A major difficulty with registration included courses that were cross-listed under different departments, Tenney said. Though these courses were identical in nature, they were not picked up by ESTHER, which barred students from registering for classes which needed those prerequisites.

"We had a few instances of some errors on our part and caught that on Monday," Tenney said. "Some course equivalents were not probably accounted for. The course prerequisite was Business 305, which is the same as Accounting 305 and regrettably the system was not catching that."

Baker College junior James Liu was faced with this situation when he tried to register for Biological Sciences 302, a second-semester biochemistry class, despite taking the prerequisites for it.

"The prerequisite is organic chemistry," Liu said. "I took the honors version of it. My guess is that all the people in honors Orgo didn't get into the class, but those in general organic chemistry did."

Several students alerted the academic departments and the Registrar's Office about the conflicts.

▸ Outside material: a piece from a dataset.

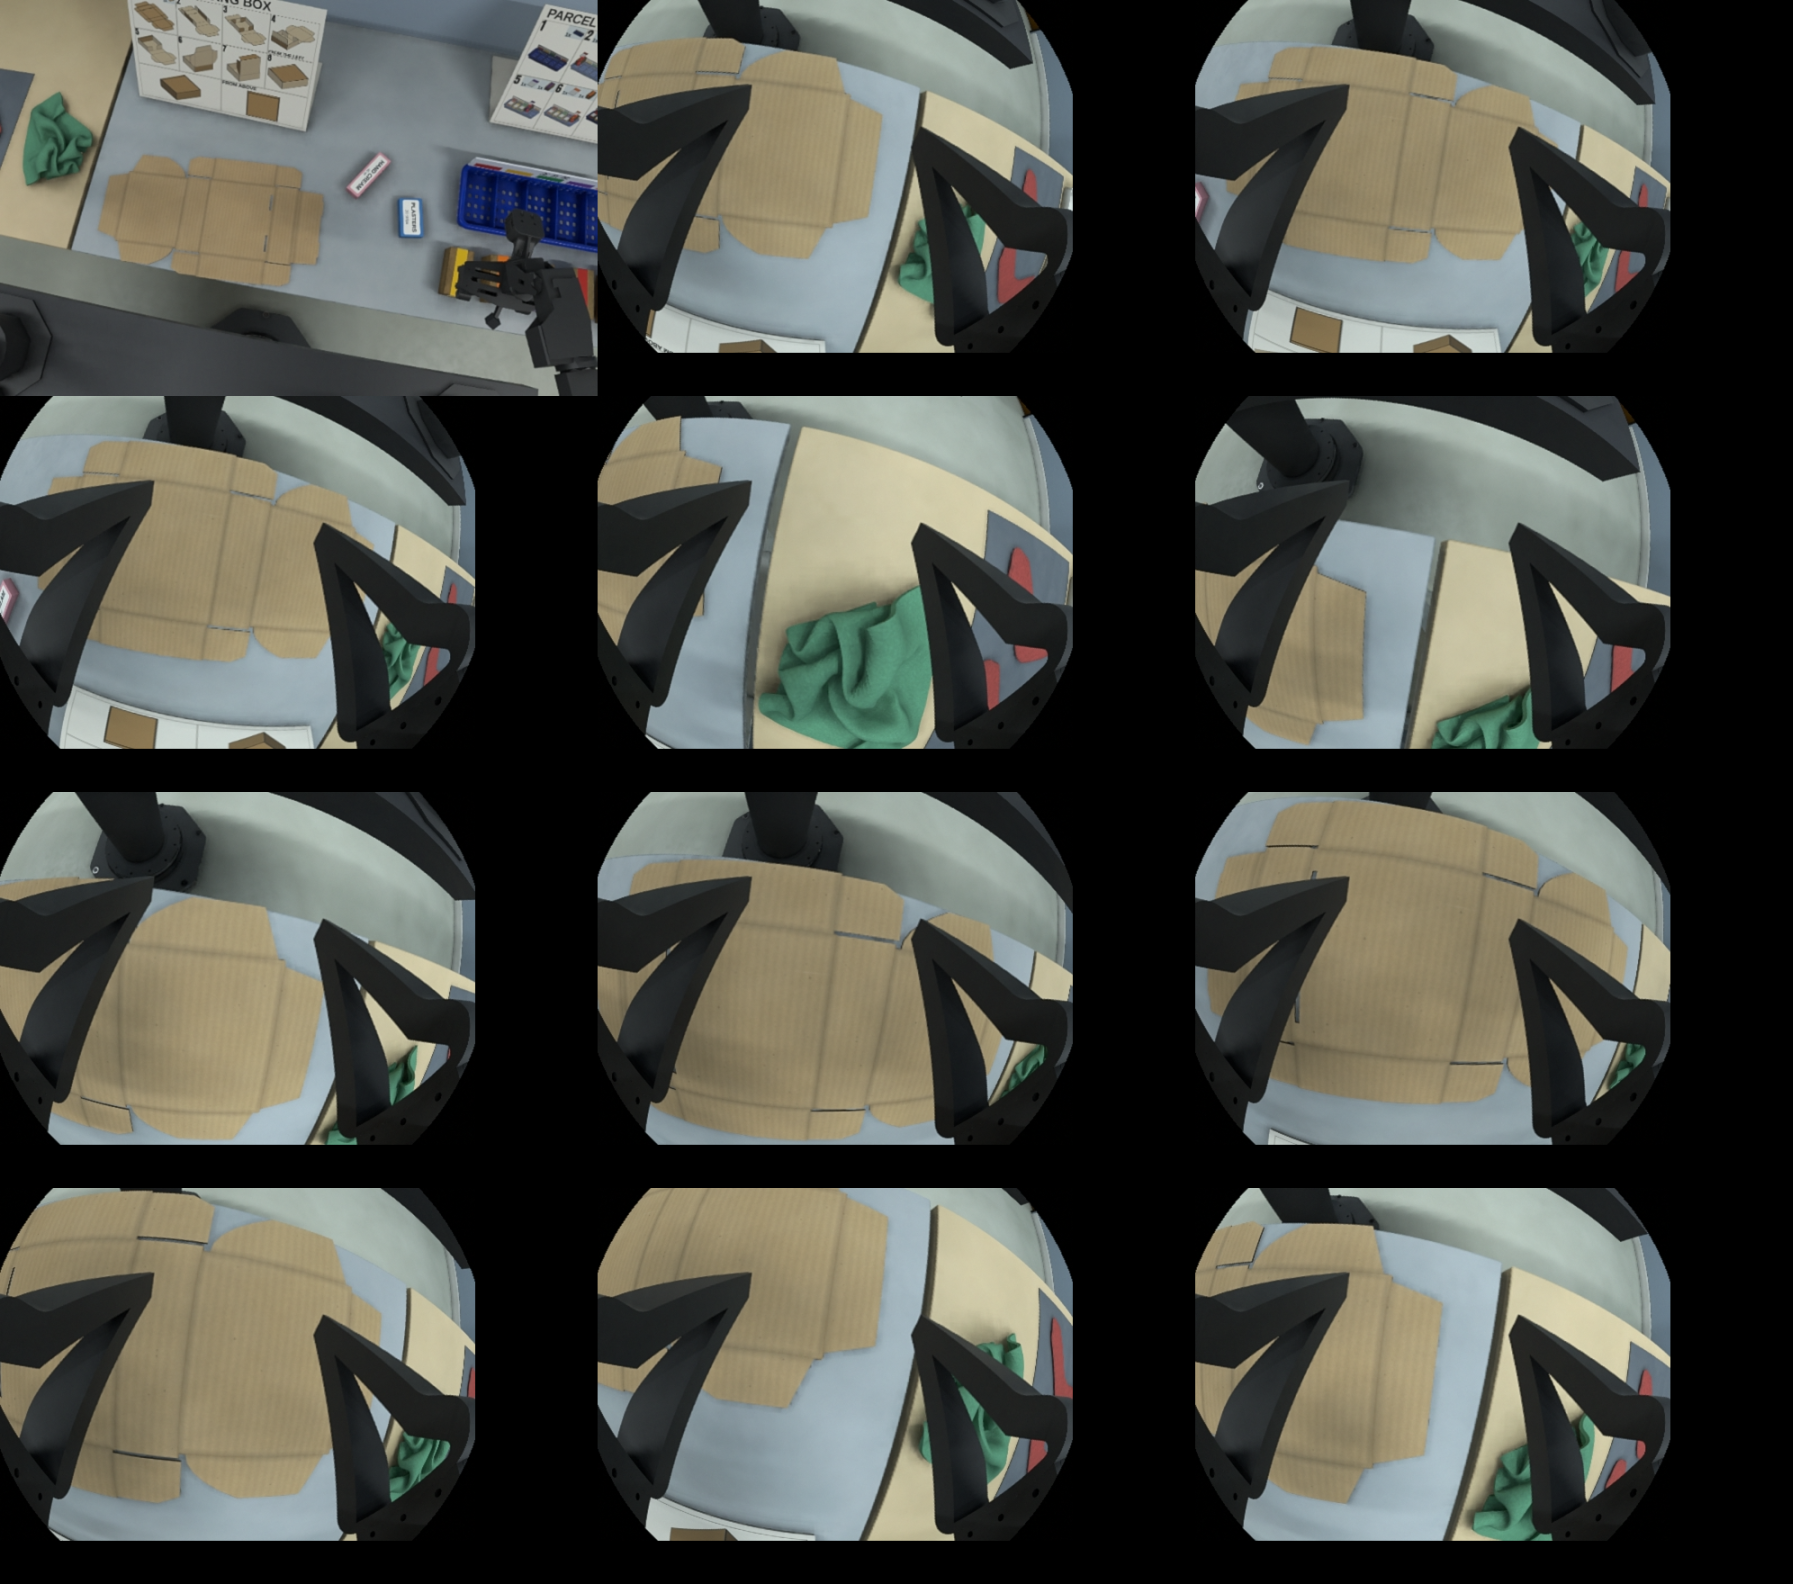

"I talked to [Peer Academic Advisors] who observed some of the initial challenges on Monday," Tenney said. "Thanks to them we were able to immediately address this. I regret that it's inconvenient this semester. The good news is that by going through this process we're not going to have this challenge in the future."

Students can still sign up for classes without taking the prerequisites by asking the instructor to sign a Special Registration Form that can be found on the Web site of the Registrar's Office.

"The role of the office of the registrar is to enable registration for students," Tenney said. "No way are we intending to block a student's academic career or make their academic choices complicated. As with any situation, the instructor always has the authority to override the prerequisite via the special registration form."

This override especially applies to students taking language classes who may have skipped the introductory-level courses.

"For people that have a mastery of the language and never took the 100- or 200-level course the instructor will let them take the course if they know the student has the language ability," Tenney said.